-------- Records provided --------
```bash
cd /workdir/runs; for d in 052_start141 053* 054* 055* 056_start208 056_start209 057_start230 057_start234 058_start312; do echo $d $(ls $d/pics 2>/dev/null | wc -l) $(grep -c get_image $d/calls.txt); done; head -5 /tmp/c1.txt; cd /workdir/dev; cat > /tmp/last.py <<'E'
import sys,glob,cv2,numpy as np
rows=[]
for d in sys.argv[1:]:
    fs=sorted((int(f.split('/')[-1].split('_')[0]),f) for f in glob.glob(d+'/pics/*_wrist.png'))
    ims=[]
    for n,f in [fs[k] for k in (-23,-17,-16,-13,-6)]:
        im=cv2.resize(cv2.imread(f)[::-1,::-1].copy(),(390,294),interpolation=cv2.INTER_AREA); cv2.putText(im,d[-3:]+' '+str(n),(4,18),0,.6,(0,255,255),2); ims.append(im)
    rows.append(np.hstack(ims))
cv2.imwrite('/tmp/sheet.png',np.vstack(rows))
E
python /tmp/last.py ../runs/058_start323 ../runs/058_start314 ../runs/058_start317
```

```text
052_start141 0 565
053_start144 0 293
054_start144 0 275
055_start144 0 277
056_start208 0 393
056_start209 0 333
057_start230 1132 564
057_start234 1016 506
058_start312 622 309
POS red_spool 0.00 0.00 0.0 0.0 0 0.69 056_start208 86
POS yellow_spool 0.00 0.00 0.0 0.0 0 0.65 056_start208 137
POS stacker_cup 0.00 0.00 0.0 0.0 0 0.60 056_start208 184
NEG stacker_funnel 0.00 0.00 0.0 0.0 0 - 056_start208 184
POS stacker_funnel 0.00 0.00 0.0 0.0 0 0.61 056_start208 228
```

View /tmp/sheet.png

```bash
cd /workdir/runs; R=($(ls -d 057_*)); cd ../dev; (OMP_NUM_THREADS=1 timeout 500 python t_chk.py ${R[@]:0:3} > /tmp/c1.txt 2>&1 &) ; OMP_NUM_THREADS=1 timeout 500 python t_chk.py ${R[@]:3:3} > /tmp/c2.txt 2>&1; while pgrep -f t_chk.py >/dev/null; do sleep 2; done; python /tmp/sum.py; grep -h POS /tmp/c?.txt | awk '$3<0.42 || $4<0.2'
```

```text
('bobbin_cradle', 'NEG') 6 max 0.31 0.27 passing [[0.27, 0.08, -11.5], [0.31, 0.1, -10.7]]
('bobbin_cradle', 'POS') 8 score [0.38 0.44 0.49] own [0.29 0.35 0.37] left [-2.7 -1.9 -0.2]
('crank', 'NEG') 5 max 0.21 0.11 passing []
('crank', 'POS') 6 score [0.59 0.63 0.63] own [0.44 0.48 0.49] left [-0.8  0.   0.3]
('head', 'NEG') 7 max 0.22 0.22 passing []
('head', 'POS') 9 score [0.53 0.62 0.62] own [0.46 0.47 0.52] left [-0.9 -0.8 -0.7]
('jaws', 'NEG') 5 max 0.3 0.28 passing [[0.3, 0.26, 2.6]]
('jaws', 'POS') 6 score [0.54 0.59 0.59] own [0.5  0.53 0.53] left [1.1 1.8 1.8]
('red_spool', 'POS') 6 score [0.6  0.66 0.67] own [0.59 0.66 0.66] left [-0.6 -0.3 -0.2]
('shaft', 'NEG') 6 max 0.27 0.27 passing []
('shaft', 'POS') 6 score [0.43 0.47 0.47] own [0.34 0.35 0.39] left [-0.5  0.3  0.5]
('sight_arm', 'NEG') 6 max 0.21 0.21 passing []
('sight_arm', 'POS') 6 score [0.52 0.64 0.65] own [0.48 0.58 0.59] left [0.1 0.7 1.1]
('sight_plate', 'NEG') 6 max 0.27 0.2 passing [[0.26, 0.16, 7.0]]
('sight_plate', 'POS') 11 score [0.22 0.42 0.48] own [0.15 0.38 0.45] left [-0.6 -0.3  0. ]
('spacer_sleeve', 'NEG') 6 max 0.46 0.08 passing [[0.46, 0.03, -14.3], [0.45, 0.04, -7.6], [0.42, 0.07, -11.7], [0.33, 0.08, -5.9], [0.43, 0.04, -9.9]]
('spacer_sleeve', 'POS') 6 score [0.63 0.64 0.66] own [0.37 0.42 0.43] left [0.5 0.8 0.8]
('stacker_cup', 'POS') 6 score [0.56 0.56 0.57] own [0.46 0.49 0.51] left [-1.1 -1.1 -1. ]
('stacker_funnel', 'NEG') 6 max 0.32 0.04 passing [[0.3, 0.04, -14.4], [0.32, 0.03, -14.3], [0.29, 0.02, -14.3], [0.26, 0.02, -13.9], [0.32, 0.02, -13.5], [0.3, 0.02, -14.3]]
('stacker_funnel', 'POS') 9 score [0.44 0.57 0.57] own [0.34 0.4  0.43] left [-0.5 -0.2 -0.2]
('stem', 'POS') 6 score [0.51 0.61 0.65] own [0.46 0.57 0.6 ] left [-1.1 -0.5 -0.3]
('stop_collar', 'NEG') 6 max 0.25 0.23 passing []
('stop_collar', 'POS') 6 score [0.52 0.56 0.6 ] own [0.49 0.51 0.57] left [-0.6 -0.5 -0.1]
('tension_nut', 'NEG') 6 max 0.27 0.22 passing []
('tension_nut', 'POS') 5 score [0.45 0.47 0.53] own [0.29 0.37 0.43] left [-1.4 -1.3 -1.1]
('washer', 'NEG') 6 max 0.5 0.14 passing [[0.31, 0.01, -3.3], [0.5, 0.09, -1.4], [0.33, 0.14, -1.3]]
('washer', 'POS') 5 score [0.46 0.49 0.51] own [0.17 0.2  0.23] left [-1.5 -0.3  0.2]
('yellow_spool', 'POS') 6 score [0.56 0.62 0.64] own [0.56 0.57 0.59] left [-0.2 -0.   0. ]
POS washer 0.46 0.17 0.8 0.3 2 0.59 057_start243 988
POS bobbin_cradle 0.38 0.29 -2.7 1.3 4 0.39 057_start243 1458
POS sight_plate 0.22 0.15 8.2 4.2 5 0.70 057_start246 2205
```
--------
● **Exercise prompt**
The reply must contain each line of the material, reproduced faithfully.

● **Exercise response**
```bash
cd /workdir/runs; for d in 052_start141 053* 054* 055* 056_start208 056_start209 057_start230 057_start234 058_start312; do echo $d $(ls $d/pics 2>/dev/null | wc -l) $(grep -c get_image $d/calls.txt); done; head -5 /tmp/c1.txt; cd /workdir/dev; cat > /tmp/last.py <<'E'
import sys,glob,cv2,numpy as np
rows=[]
for d in sys.argv[1:]:
    fs=sorted((int(f.split('/')[-1].split('_')[0]),f) for f in glob.glob(d+'/pics/*_wrist.png'))
    ims=[]
    for n,f in [fs[k] for k in (-23,-17,-16,-13,-6)]:
        im=cv2.resize(cv2.imread(f)[::-1,::-1].copy(),(390,294),interpolation=cv2.INTER_AREA); cv2.putText(im,d[-3:]+' '+str(n),(4,18),0,.6,(0,255,255),2); ims.append(im)
    rows.append(np.hstack(ims))
cv2.imwrite('/tmp/sheet.png',np.vstack(rows))
E
python /tmp/last.py ../runs/058_start323 ../runs/058_start314 ../runs/058_start317
```

```text
052_start141 0 565
053_start144 0 293
054_start144 0 275
055_start144 0 277
056_start208 0 393
056_start209 0 333
057_start230 1132 564
057_start234 1016 506
058_start312 622 309
POS red_spool 0.00 0.00 0.0 0.0 0 0.69 056_start208 86
POS yellow_spool 0.00 0.00 0.0 0.0 0 0.65 056_start208 137
POS stacker_cup 0.00 0.00 0.0 0.0 0 0.60 056_start208 184
NEG stacker_funnel 0.00 0.00 0.0 0.0 0 - 056_start208 184
POS stacker_funnel 0.00 0.00 0.0 0.0 0 0.61 056_start208 228
```

View /tmp/sheet.png

```bash
cd /workdir/runs; R=($(ls -d 057_*)); cd ../dev; (OMP_NUM_THREADS=1 timeout 500 python t_chk.py ${R[@]:0:3} > /tmp/c1.txt 2>&1 &) ; OMP_NUM_THREADS=1 timeout 500 python t_chk.py ${R[@]:3:3} > /tmp/c2.txt 2>&1; while pgrep -f t_chk.py >/dev/null; do sleep 2; done; python /tmp/sum.py; grep -h POS /tmp/c?.txt | awk '$3<0.42 || $4<0.2'
```

```text
('bobbin_cradle', 'NEG') 6 max 0.31 0.27 passing [[0.27, 0.08, -11.5], [0.31, 0.1, -10.7]]
('bobbin_cradle', 'POS') 8 score [0.38 0.44 0.49] own [0.29 0.35 0.37] left [-2.7 -1.9 -0.2]
('crank', 'NEG') 5 max 0.21 0.11 passing []
('crank', 'POS') 6 score [0.59 0.63 0.63] own [0.44 0.48 0.49] left [-0.8  0.   0.3]
('head', 'NEG') 7 max 0.22 0.22 passing []
('head', 'POS') 9 score [0.53 0.62 0.62] own [0.46 0.47 0.52] left [-0.9 -0.8 -0.7]
('jaws', 'NEG') 5 max 0.3 0.28 passing [[0.3, 0.26, 2.6]]
('jaws', 'POS') 6 score [0.54 0.59 0.59] own [0.5  0.53 0.53] left [1.1 1.8 1.8]
('red_spool', 'POS') 6 score [0.6  0.66 0.67] own [0.59 0.66 0.66] left [-0.6 -0.3 -0.2]
('shaft', 'NEG') 6 max 0.27 0.27 passing []
('shaft', 'POS') 6 score [0.43 0.47 0.47] own [0.34 0.35 0.39] left [-0.5  0.3  0.5]
('sight_arm', 'NEG') 6 max 0.21 0.21 passing []
('sight_arm', 'POS') 6 score [0.52 0.64 0.65] own [0.48 0.58 0.59] left [0.1 0.7 1.1]
('sight_plate', 'NEG') 6 max 0.27 0.2 passing [[0.26, 0.16, 7.0]]
('sight_plate', 'POS') 11 score [0.22 0.42 0.48] own [0.15 0.38 0.45] left [-0.6 -0.3  0. ]
('spacer_sleeve', 'NEG') 6 max 0.46 0.08 passing [[0.46, 0.03, -14.3], [0.45, 0.04, -7.6], [0.42, 0.07, -11.7], [0.33, 0.08, -5.9], [0.43, 0.04, -9.9]]
('spacer_sleeve', 'POS') 6 score [0.63 0.64 0.66] own [0.37 0.42 0.43] left [0.5 0.8 0.8]
('stacker_cup', 'POS') 6 score [0.56 0.56 0.57] own [0.46 0.49 0.51] left [-1.1 -1.1 -1. ]
('stacker_funnel', 'NEG') 6 max 0.32 0.04 passing [[0.3, 0.04, -14.4], [0.32, 0.03, -14.3], [0.29, 0.02, -14.3], [0.26, 0.02, -13.9], [0.32, 0.02, -13.5], [0.3, 0.02, -14.3]]
('stacker_funnel', 'POS') 9 score [0.44 0.57 0.57] own [0.34 0.4  0.43] left [-0.5 -0.2 -0.2]
('stem', 'POS') 6 score [0.51 0.61 0.65] own [0.46 0.57 0.6 ] left [-1.1 -0.5 -0.3]
('stop_collar', 'NEG') 6 max 0.25 0.23 passing []
('stop_collar', 'POS') 6 score [0.52 0.56 0.6 ] own [0.49 0.51 0.57] left [-0.6 -0.5 -0.1]
('tension_nut', 'NEG') 6 max 0.27 0.22 passing []
('tension_nut', 'POS') 5 score [0.45 0.47 0.53] own [0.29 0.37 0.43] left [-1.4 -1.3 -1.1]
('washer', 'NEG') 6 max 0.5 0.14 passing [[0.31, 0.01, -3.3], [0.5, 0.09, -1.4], [0.33, 0.14, -1.3]]
('washer', 'POS') 5 score [0.46 0.49 0.51] own [0.17 0.2  0.23] left [-1.5 -0.3  0.2]
('yellow_spool', 'POS') 6 score [0.56 0.62 0.64] own [0.56 0.57 0.59] left [-0.2 -0.   0. ]
POS washer 0.46 0.17 0.8 0.3 2 0.59 057_start243 988
POS bobbin_cradle 0.38 0.29 -2.7 1.3 4 0.39 057_start243 1458
POS sight_plate 0.22 0.15 8.2 4.2 5 0.70 057_start246 2205
```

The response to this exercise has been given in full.